As overall market volatility & weekly IntraDay price swings increase, it is wise for traders to tighten risk management techniques for both long & short positions. New traders especially should spend time learning to use options & stop-loss orders to reduce portfolio risk:
SEASONAL MARKET TRENDS SUGGEST VOLATILITY MAY RAISE FROM NOW-MID JULY
ADJUSTING OVERALL MARKET RISK ACCORDINGLY MAY BE WISE.

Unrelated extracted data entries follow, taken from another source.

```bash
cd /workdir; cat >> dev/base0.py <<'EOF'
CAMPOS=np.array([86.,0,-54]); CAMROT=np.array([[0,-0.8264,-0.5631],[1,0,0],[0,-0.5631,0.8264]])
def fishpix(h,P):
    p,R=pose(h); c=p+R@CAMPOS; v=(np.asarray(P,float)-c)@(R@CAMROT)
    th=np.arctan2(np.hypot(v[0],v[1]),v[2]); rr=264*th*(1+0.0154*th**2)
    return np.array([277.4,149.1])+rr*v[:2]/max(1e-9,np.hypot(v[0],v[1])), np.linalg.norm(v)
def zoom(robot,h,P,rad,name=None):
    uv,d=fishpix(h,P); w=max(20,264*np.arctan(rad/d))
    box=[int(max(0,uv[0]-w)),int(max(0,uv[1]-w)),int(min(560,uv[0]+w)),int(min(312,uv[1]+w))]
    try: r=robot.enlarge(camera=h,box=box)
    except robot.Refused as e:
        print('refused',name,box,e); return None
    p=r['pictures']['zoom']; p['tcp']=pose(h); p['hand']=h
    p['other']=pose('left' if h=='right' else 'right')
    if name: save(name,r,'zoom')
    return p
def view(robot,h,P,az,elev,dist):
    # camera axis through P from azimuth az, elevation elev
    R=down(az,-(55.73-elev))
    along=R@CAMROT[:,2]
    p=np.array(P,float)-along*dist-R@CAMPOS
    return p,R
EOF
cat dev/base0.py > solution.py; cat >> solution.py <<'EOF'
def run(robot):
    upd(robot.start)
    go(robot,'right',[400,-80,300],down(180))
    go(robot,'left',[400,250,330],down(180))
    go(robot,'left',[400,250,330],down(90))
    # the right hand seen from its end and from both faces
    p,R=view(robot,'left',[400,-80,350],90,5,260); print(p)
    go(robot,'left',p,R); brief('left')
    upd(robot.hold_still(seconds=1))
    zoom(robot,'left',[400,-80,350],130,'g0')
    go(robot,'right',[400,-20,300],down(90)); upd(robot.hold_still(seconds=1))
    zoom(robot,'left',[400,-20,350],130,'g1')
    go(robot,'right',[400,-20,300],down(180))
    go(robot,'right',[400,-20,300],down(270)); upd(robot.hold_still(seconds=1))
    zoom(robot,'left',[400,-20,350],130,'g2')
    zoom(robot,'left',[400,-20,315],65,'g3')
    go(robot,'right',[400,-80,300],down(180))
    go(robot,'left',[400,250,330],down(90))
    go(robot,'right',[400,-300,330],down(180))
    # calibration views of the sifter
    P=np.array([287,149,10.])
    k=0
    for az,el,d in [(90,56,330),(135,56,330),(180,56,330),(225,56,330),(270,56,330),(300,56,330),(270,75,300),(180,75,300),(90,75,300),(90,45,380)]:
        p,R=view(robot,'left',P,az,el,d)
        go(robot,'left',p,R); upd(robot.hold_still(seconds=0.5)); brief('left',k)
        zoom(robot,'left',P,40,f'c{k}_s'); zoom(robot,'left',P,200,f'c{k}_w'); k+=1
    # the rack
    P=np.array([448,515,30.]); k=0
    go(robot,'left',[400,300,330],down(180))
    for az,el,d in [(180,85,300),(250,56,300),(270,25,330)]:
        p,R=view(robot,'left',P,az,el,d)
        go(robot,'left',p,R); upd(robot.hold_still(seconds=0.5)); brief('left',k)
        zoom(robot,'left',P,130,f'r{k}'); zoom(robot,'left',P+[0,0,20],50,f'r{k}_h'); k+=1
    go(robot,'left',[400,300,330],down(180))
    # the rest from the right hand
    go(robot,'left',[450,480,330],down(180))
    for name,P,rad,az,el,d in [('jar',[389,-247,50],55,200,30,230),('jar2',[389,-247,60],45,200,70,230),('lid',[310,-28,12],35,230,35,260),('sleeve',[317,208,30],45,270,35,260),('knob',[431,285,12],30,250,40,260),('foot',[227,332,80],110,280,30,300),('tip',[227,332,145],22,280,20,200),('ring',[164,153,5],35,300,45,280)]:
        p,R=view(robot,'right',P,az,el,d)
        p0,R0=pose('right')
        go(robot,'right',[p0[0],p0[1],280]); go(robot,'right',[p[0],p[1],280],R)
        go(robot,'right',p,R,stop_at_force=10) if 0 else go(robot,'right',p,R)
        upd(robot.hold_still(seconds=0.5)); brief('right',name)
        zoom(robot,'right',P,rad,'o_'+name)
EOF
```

Seasonal Market trends suggests their is an increased probability IntraDay volatility swings may continue to increase from now through mid July & again from mid August through late October. Since April 29th the S&P 500 has trade in a range from 856.85 to 956.23. This range may hold but many investors continue to underestimate the possibility that the range may also be broken to the downside. The complacency continues to put them at risk to a market which is technically very weak. This is not to say the rally cannot continue. It simply points out that most investors do not have risk management measures in place in case downside levels of support are broken. Near term, one can expect large intraday swings to be more commonplace. Blog posts since the the June 2 peak have detailed increased probabilities of a move towards the $87.53 level for the SPY. Technicals continue to suggest the intermediate term trend very well may have shifted to Bearish. Further proof is needed in the form of downside support levels being broken to confirm a change in intermediate trend from Bullish to Bearish. Managing risk for long & short positions will very likely differentiate those who trade the likely volatile summer successfully & those that don't.